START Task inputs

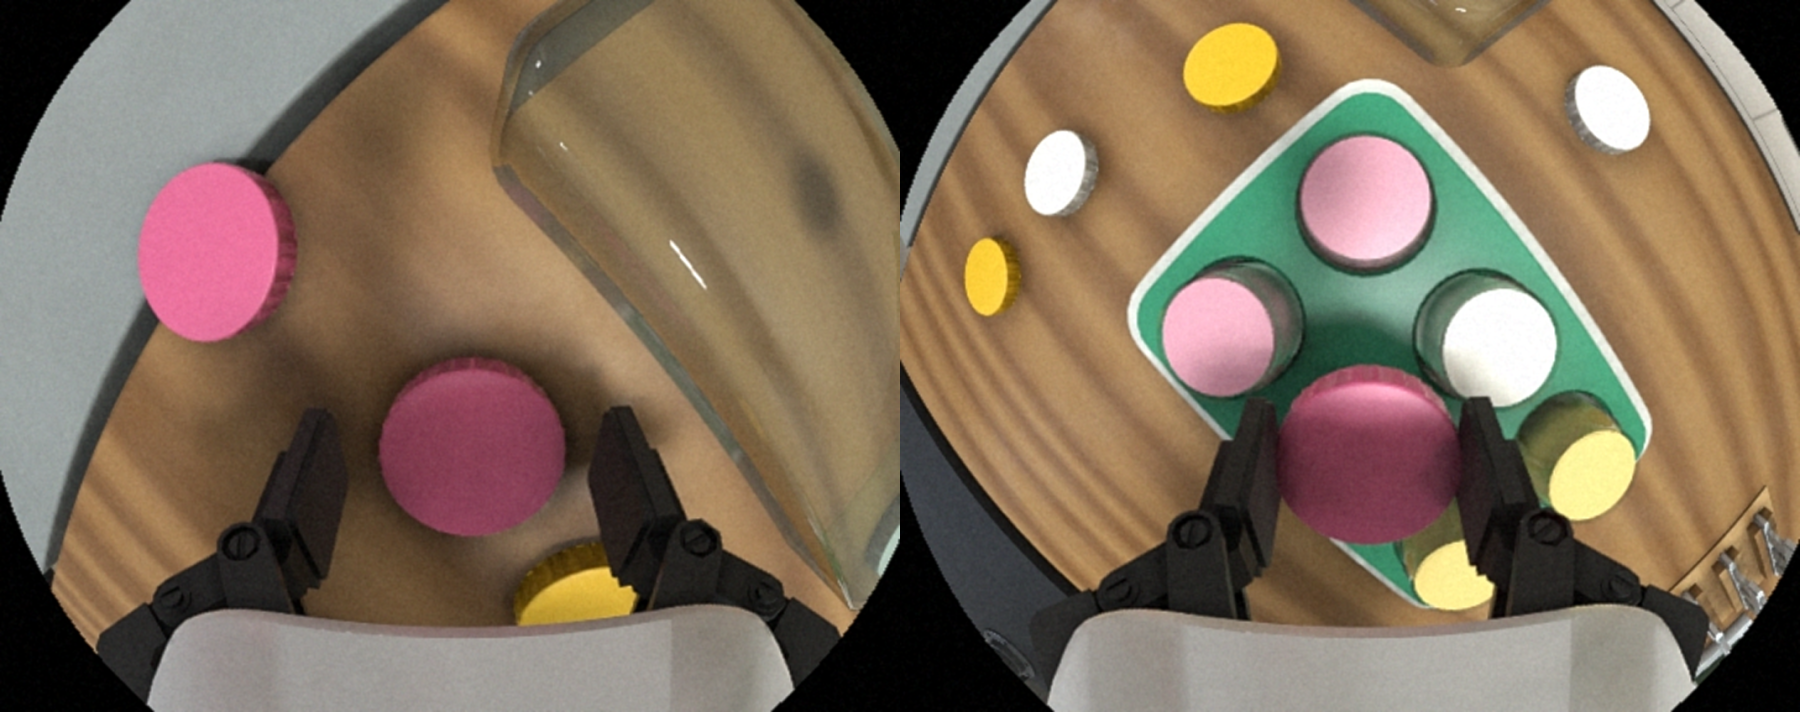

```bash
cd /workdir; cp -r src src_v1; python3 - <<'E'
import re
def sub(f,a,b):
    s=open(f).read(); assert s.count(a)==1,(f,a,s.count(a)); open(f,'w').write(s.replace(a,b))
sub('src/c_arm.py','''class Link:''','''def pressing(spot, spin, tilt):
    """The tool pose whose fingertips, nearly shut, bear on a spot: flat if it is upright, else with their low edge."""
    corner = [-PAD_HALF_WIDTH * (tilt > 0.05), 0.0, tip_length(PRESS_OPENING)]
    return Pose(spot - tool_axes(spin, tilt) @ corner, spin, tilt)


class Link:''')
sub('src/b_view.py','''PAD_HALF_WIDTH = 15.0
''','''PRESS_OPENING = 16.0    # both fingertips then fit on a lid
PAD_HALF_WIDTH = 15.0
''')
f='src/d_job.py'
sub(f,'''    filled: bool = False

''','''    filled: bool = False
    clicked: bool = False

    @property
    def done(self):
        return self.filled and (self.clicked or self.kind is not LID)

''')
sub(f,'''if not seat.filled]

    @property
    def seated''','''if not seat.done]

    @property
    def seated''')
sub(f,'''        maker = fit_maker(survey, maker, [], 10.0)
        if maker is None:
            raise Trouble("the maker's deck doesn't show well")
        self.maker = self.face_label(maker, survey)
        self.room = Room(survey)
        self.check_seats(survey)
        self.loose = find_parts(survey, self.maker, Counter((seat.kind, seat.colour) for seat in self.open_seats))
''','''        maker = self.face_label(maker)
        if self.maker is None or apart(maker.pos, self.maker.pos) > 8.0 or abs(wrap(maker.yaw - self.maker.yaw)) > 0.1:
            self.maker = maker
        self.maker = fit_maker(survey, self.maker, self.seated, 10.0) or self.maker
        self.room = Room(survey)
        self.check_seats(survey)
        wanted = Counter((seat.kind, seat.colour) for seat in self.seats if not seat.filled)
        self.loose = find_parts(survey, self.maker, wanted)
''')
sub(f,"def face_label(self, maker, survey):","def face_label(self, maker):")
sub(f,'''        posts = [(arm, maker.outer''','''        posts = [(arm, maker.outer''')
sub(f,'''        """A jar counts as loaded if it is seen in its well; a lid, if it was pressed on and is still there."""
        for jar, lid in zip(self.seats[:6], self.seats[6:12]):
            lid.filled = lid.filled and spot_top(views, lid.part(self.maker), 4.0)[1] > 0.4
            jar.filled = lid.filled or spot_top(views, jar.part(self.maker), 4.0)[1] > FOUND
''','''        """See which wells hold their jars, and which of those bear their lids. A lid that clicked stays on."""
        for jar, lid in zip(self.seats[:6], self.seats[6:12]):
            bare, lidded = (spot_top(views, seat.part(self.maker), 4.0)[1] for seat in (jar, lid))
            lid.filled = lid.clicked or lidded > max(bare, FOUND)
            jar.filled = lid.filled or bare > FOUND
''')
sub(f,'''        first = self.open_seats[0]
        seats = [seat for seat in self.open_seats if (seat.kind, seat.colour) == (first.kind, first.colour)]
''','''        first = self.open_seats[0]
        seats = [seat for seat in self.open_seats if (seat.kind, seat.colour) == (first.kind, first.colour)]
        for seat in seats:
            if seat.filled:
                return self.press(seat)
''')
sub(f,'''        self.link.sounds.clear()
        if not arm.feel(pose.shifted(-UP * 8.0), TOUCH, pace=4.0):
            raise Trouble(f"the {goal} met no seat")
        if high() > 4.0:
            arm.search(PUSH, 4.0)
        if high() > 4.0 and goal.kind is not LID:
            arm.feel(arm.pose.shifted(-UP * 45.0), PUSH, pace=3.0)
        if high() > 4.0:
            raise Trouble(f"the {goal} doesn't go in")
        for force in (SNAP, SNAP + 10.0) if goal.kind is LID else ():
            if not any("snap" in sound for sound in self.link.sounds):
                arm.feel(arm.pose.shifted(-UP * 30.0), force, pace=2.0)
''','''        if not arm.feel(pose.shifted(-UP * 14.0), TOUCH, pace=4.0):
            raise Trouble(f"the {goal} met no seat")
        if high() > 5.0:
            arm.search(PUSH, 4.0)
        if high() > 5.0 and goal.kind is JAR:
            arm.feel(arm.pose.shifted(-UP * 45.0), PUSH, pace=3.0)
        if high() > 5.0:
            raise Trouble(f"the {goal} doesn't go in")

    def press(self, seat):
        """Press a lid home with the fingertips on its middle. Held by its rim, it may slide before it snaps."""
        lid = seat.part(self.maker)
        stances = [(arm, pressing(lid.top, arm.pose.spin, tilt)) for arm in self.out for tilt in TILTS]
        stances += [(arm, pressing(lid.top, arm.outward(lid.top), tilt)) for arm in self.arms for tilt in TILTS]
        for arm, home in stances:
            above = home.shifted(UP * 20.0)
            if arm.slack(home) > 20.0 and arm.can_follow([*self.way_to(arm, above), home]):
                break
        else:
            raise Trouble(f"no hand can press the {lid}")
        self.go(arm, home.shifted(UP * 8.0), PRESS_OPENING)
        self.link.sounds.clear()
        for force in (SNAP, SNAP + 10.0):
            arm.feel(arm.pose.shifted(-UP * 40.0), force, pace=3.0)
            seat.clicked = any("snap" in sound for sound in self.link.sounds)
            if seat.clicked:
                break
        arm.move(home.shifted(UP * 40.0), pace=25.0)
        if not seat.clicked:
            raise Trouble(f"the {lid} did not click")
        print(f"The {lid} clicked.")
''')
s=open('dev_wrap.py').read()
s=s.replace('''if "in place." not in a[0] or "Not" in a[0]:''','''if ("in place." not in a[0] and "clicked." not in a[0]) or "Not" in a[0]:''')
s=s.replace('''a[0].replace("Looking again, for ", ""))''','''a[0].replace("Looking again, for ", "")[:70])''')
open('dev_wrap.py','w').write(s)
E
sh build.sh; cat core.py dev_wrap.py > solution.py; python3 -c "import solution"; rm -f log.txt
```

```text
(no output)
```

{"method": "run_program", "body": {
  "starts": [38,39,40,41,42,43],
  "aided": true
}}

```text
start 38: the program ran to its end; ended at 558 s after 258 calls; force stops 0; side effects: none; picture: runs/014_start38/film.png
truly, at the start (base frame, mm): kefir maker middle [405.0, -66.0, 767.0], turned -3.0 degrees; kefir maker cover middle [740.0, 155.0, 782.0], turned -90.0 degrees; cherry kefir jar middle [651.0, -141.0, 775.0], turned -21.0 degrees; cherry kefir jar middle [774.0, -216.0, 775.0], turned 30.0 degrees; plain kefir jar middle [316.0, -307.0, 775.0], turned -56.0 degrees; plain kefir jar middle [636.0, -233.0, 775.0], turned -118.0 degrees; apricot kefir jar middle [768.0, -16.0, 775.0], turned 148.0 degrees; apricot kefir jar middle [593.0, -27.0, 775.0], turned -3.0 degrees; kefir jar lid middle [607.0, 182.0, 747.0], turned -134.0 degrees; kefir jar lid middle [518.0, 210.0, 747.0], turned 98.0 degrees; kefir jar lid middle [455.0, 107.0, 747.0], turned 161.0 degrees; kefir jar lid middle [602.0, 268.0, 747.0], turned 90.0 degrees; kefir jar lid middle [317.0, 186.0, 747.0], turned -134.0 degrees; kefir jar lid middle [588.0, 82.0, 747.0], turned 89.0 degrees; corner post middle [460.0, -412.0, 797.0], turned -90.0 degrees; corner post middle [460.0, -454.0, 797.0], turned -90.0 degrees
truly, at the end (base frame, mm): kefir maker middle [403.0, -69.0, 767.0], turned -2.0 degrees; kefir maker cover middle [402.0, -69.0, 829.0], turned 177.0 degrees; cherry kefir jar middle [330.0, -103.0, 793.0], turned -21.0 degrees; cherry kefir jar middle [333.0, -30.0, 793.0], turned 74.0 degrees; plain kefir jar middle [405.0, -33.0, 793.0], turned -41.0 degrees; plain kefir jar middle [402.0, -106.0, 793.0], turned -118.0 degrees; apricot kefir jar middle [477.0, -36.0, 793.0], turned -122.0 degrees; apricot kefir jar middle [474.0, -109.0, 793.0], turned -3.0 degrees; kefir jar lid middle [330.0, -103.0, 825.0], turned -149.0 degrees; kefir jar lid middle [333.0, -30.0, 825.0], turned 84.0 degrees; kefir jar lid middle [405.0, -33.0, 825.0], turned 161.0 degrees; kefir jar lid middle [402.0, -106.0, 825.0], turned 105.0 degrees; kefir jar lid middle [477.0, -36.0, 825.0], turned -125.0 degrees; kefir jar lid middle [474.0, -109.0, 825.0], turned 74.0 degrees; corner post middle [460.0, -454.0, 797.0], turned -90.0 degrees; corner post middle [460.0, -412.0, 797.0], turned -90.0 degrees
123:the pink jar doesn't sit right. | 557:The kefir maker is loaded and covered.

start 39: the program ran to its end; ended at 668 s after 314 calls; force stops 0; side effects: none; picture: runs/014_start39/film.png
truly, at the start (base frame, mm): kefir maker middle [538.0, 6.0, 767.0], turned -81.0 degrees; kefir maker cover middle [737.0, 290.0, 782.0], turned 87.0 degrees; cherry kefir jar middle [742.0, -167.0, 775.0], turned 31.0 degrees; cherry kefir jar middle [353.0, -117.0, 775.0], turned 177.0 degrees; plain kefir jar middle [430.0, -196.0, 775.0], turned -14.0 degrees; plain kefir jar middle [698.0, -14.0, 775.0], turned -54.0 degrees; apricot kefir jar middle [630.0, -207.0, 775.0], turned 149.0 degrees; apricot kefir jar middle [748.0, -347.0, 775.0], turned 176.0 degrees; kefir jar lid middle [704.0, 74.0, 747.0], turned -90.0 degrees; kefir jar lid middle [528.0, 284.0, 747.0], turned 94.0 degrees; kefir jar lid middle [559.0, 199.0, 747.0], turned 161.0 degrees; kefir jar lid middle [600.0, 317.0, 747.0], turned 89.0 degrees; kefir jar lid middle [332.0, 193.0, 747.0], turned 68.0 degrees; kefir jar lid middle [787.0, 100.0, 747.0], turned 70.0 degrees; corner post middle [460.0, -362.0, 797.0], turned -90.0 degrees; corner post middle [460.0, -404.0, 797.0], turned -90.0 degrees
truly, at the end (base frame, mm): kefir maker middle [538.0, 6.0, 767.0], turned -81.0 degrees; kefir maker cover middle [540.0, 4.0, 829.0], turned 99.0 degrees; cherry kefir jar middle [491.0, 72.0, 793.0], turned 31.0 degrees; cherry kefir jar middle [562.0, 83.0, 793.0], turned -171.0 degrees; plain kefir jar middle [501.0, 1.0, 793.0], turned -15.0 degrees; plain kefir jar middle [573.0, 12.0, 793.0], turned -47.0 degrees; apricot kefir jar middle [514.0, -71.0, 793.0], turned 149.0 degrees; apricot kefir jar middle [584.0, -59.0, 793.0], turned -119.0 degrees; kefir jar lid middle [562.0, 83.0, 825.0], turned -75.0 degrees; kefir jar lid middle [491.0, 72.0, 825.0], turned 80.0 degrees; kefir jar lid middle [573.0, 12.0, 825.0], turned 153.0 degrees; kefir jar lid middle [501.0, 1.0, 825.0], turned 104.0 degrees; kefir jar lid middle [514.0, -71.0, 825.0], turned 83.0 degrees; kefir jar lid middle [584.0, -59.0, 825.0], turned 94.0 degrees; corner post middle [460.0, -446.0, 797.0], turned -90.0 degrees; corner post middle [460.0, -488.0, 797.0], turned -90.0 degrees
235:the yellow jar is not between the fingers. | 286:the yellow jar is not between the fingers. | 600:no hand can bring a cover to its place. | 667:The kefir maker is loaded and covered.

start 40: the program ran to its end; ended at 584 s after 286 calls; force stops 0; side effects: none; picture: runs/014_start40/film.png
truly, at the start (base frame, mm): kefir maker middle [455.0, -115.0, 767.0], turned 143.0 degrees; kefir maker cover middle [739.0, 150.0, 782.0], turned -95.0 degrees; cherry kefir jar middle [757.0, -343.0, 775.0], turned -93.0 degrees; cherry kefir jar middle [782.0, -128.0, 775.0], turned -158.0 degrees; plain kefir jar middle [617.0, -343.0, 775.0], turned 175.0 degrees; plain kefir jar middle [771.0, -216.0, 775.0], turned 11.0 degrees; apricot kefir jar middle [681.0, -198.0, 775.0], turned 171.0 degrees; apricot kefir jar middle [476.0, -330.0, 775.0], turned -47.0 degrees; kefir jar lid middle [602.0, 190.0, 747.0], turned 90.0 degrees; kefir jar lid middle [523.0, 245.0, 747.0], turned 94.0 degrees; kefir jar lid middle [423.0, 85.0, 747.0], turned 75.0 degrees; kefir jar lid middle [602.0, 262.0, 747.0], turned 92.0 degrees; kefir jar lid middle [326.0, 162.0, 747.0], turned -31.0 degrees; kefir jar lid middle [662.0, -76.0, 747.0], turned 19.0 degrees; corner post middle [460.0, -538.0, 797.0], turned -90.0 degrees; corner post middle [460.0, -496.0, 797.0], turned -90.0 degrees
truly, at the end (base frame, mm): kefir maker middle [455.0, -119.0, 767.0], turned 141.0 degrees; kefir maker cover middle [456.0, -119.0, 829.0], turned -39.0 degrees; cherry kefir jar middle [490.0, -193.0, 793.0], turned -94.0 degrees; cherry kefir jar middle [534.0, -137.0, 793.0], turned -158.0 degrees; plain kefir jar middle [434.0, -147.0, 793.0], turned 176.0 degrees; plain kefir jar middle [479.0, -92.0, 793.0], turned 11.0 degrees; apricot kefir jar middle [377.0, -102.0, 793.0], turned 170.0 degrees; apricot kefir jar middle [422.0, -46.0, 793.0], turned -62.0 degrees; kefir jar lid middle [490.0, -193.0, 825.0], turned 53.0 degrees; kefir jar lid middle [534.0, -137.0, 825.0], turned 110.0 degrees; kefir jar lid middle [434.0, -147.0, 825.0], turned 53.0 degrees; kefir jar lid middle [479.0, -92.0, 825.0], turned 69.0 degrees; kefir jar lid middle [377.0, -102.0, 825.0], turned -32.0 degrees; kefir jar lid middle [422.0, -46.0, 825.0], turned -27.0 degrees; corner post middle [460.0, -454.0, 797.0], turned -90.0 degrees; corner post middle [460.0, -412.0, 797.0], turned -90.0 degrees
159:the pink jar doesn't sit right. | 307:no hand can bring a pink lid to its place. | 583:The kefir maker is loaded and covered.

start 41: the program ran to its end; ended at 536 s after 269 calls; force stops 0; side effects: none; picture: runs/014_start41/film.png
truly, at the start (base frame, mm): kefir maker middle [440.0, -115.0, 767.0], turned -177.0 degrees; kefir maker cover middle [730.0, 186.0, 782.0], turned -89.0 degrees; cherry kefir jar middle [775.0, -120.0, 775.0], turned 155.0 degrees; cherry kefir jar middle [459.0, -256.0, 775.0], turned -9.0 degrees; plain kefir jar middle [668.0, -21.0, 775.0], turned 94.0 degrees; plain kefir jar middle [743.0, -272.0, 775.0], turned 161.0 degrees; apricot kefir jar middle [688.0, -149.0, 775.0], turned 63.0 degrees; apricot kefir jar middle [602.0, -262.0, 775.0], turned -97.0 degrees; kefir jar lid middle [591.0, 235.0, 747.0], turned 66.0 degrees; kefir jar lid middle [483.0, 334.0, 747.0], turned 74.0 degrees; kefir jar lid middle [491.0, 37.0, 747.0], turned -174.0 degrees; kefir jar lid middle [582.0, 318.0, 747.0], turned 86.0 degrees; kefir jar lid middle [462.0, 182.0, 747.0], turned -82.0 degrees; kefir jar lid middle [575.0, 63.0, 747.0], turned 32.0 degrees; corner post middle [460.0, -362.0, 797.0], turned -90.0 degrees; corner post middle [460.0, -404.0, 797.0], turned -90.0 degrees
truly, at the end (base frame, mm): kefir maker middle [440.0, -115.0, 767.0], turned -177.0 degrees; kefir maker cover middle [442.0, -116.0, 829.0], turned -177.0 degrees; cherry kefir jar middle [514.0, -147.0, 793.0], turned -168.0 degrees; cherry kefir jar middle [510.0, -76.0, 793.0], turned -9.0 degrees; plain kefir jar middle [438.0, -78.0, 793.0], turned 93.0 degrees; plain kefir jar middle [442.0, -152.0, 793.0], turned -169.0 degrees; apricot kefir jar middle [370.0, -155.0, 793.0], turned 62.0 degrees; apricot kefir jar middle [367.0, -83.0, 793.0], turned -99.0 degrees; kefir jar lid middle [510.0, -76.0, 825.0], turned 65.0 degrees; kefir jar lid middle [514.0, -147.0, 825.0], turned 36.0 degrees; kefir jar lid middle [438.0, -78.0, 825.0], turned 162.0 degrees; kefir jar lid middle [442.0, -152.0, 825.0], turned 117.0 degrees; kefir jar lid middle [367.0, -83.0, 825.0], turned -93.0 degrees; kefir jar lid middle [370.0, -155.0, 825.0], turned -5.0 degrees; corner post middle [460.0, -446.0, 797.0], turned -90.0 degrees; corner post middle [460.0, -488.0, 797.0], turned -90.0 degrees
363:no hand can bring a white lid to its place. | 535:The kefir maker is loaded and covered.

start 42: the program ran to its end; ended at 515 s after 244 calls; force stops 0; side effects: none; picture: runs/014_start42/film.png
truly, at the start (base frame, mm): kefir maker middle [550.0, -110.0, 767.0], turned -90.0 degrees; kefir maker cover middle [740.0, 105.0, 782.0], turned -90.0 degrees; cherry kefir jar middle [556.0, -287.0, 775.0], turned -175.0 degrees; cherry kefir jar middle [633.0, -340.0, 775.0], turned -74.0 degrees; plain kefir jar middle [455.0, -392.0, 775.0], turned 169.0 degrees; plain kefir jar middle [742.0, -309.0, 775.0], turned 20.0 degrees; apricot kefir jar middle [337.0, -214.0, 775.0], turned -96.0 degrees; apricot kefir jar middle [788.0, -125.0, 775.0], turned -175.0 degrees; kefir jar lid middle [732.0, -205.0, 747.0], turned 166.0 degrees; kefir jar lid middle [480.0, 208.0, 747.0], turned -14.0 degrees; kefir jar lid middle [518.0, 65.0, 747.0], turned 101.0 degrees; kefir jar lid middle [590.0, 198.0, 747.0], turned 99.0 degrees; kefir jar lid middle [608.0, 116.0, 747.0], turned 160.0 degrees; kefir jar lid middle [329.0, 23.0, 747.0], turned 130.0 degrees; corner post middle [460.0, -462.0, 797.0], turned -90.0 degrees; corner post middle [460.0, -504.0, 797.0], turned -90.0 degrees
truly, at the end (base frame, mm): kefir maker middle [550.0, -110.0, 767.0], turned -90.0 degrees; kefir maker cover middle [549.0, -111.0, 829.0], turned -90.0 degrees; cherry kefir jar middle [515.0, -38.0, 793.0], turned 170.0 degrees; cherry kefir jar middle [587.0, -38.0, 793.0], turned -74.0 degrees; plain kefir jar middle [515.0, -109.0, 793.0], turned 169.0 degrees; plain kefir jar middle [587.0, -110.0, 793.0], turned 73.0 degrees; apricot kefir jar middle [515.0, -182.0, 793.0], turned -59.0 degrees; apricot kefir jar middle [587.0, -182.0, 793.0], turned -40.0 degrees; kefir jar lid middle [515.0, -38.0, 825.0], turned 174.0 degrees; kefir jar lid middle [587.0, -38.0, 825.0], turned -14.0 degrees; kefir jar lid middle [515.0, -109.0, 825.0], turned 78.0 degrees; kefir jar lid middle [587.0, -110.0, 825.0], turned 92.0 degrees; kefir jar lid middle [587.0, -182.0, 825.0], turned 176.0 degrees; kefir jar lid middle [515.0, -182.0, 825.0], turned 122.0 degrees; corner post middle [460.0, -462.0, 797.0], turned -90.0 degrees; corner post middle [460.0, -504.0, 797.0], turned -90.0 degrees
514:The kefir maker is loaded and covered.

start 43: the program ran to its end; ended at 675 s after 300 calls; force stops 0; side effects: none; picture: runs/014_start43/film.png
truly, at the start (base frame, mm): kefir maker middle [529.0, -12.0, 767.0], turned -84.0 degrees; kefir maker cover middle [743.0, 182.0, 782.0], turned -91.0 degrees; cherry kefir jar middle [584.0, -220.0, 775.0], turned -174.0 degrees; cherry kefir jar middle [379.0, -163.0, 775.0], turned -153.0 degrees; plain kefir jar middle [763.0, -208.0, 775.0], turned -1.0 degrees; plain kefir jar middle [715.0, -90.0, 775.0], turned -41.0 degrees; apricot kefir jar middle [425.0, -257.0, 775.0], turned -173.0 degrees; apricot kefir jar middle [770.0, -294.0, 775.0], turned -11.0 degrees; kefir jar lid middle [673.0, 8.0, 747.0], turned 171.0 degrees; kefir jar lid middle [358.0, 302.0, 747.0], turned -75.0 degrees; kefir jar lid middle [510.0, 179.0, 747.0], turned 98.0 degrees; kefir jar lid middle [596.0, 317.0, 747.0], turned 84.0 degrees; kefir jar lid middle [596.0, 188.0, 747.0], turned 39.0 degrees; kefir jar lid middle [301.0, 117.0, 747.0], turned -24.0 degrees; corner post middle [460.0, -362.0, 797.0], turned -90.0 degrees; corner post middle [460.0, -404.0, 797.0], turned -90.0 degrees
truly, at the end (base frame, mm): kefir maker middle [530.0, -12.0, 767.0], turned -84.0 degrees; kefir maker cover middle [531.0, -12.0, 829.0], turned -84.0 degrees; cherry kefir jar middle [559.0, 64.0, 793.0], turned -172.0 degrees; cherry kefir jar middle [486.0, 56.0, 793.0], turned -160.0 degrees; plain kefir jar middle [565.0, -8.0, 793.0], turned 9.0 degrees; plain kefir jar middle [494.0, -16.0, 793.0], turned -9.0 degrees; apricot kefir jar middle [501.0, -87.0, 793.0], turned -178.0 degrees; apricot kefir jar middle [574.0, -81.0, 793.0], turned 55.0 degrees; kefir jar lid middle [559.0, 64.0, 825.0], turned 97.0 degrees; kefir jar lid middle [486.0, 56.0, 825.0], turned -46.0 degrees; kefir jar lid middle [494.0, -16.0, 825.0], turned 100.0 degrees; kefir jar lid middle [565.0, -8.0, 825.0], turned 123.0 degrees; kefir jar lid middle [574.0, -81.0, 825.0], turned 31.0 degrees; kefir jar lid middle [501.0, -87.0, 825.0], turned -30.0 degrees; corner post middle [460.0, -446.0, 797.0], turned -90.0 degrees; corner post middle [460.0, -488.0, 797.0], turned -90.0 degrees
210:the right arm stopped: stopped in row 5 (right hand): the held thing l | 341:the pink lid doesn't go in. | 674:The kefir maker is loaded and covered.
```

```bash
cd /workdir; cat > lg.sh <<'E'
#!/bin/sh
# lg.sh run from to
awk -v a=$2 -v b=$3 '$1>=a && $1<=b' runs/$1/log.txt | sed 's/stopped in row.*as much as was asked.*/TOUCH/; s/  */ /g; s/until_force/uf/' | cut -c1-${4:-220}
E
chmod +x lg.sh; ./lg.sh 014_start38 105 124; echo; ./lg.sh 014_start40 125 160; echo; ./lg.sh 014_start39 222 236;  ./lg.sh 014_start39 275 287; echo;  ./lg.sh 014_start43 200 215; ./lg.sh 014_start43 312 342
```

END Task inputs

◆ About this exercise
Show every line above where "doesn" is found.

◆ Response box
            raise Trouble("the maker's deck doesn't show well")
            raise Trouble(f"the {goal} doesn't go in")
            raise Trouble(f"the {goal} doesn't go in")
123:the pink jar doesn't sit right. | 557:The kefir maker is loaded and covered.
159:the pink jar doesn't sit right. | 307:no hand can bring a pink lid to its place. | 583:The kefir maker is loaded and covered.
210:the right arm stopped: stopped in row 5 (right hand): the held thing l | 341:the pink lid doesn't go in. | 674:The kefir maker is loaded and covered.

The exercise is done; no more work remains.